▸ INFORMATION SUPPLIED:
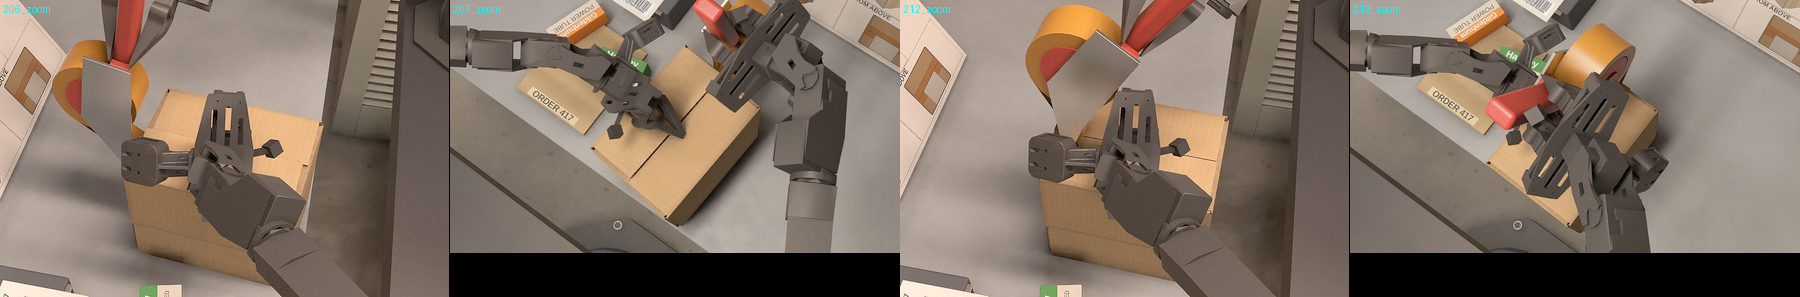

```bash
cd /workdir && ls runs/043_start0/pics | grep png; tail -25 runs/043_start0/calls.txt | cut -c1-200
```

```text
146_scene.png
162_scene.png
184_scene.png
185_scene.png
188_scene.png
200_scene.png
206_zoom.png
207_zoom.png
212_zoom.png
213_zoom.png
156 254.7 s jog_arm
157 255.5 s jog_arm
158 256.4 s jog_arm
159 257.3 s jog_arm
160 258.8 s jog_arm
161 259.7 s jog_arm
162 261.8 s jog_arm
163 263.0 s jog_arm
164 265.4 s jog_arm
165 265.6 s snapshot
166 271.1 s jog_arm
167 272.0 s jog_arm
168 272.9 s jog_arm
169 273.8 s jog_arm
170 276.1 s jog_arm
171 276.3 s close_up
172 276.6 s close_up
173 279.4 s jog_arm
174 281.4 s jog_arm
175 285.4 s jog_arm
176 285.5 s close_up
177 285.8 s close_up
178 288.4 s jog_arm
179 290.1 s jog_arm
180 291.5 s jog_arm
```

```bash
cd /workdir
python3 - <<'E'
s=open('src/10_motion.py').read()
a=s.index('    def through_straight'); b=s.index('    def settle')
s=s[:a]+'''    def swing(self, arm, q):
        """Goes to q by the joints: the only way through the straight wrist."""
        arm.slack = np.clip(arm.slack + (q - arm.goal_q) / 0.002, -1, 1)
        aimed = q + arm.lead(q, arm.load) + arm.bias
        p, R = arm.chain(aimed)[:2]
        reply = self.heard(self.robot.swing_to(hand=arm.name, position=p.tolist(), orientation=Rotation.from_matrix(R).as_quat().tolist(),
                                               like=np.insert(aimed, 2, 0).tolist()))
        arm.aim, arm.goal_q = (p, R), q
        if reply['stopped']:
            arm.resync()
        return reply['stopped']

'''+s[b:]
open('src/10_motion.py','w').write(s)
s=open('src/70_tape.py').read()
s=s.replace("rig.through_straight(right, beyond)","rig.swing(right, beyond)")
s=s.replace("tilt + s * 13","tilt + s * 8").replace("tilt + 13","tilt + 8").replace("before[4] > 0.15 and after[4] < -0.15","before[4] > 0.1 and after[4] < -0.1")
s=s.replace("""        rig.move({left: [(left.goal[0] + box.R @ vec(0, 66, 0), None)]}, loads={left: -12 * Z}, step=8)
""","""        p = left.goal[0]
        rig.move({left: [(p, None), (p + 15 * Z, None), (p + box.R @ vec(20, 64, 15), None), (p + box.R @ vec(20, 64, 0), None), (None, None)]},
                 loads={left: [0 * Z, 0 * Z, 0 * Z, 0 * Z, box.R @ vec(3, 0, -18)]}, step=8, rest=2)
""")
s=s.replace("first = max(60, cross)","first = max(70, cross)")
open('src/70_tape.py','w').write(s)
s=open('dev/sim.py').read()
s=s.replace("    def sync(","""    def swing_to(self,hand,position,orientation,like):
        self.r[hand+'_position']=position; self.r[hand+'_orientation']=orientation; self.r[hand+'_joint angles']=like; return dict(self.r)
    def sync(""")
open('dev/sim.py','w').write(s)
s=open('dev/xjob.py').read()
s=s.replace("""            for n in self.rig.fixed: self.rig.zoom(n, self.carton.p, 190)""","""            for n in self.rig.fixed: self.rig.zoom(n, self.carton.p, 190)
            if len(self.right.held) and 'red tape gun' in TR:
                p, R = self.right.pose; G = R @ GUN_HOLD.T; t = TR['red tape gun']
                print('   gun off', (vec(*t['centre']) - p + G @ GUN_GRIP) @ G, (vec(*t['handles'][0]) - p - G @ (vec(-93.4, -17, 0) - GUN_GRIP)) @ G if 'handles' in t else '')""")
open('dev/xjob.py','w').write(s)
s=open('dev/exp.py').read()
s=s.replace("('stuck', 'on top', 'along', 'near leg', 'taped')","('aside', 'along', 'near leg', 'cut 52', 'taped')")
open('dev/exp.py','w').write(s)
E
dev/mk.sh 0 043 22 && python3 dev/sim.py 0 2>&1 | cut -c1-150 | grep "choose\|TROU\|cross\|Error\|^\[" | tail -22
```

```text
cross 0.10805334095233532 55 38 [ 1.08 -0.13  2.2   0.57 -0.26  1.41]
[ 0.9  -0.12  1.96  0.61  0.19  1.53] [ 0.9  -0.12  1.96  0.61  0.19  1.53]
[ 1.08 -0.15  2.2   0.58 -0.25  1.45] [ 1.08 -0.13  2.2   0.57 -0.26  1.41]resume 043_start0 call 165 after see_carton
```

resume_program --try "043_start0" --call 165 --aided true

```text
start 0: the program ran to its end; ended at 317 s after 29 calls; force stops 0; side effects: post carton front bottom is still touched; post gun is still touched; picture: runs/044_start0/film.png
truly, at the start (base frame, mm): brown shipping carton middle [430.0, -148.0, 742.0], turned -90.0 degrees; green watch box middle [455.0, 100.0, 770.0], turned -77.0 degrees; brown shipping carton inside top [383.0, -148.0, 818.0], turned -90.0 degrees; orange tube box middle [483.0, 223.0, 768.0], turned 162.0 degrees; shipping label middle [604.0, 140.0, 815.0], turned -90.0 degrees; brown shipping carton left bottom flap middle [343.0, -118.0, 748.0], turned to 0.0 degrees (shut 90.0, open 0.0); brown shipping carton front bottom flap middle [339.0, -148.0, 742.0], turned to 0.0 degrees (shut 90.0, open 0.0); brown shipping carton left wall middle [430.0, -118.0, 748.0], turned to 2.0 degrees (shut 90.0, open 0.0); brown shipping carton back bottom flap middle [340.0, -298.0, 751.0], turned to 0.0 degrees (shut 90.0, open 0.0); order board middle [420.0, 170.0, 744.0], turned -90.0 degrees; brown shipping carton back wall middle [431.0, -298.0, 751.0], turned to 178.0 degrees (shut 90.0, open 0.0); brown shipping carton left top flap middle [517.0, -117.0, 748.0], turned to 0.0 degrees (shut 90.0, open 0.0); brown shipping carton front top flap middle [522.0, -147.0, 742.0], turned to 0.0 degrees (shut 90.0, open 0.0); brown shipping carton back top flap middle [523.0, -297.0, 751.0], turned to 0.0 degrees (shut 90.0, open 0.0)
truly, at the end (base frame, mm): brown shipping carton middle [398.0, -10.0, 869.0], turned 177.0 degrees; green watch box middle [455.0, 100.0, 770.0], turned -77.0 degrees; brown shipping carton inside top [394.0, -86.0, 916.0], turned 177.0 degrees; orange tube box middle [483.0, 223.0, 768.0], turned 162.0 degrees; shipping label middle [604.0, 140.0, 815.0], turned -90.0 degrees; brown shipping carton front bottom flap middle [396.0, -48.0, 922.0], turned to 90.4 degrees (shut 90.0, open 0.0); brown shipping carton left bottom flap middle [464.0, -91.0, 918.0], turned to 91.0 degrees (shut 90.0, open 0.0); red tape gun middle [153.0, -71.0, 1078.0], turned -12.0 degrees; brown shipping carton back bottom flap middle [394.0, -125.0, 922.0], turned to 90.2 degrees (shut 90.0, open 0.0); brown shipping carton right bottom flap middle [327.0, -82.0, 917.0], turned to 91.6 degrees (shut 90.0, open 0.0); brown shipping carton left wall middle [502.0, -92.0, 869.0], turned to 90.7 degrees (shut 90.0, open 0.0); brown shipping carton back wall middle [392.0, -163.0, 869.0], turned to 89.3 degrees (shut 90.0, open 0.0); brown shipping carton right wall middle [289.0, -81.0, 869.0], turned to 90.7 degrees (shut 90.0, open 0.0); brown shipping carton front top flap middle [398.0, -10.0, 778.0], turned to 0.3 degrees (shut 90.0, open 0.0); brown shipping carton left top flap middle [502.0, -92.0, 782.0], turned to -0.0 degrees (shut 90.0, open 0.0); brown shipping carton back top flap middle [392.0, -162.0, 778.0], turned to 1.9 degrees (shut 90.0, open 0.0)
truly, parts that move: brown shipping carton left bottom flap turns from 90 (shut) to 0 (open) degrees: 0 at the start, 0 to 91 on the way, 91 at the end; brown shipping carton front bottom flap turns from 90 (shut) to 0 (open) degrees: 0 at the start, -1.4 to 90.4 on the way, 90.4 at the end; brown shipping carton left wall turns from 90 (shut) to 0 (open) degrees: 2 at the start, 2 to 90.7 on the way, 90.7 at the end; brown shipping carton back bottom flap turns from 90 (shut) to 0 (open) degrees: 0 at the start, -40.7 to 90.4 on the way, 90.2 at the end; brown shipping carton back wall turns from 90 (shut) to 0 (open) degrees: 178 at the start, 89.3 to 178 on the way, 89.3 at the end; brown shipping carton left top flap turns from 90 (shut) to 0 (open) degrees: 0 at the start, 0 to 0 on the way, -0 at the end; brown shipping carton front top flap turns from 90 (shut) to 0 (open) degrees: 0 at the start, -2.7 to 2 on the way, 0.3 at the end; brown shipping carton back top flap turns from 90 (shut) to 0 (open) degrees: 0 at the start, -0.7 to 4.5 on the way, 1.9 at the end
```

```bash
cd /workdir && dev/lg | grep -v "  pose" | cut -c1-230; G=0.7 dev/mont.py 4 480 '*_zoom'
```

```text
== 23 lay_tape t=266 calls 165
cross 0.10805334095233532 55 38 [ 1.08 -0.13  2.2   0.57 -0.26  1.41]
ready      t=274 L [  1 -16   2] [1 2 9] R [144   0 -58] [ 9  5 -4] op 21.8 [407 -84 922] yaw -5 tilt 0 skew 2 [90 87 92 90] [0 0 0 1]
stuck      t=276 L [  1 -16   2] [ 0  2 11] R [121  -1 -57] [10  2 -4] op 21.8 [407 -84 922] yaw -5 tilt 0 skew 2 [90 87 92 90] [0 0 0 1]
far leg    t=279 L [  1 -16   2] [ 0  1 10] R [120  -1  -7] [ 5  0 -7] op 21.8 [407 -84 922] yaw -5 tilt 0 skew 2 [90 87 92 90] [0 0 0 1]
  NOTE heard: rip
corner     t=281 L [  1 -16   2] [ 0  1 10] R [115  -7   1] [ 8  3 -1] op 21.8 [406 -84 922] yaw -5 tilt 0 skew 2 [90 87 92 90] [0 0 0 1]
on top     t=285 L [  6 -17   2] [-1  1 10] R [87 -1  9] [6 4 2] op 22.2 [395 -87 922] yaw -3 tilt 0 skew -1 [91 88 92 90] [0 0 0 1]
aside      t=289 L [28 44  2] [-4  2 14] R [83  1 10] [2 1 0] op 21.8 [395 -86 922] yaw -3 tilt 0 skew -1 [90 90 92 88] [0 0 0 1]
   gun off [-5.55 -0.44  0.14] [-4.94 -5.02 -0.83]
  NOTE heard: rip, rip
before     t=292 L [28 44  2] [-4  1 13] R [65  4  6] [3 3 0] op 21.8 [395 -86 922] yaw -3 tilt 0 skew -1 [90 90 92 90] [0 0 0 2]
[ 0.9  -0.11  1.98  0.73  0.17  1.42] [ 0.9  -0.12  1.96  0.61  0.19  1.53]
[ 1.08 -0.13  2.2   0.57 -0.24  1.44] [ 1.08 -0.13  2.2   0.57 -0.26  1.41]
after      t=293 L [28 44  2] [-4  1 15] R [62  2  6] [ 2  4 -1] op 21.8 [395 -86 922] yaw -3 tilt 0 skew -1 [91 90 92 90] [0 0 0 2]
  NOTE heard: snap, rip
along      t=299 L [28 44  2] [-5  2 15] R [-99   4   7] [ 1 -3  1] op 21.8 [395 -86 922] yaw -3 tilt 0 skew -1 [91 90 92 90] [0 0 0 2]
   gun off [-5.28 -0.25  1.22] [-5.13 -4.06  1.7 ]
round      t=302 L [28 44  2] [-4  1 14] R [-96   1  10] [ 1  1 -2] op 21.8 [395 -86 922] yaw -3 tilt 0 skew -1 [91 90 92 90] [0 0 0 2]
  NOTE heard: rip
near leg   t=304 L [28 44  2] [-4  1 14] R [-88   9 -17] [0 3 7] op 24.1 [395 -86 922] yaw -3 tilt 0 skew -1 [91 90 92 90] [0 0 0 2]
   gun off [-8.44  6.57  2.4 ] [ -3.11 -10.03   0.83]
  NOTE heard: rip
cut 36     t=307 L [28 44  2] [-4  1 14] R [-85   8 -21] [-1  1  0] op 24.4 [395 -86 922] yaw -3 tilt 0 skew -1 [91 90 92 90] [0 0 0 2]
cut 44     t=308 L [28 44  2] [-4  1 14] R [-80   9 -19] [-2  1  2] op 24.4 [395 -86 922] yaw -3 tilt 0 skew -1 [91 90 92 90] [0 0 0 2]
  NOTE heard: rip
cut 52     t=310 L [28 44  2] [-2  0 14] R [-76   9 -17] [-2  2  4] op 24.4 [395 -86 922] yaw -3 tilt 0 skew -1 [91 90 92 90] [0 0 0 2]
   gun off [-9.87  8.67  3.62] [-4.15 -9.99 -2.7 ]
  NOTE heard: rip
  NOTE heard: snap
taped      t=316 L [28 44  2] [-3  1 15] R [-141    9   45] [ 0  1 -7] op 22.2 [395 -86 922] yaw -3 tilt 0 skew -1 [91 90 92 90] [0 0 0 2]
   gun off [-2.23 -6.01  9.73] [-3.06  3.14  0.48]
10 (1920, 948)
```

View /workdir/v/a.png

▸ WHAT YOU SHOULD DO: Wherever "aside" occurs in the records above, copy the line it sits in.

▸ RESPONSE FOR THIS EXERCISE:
s=s.replace("('stuck', 'on top', 'along', 'near leg', 'taped')","('aside', 'along', 'near leg', 'cut 52', 'taped')")
aside      t=289 L [28 44  2] [-4  2 14] R [83  1 10] [2 1 0] op 21.8 [395 -86 922] yaw -3 tilt 0 skew -1 [90 90 92 88] [0 0 0 1]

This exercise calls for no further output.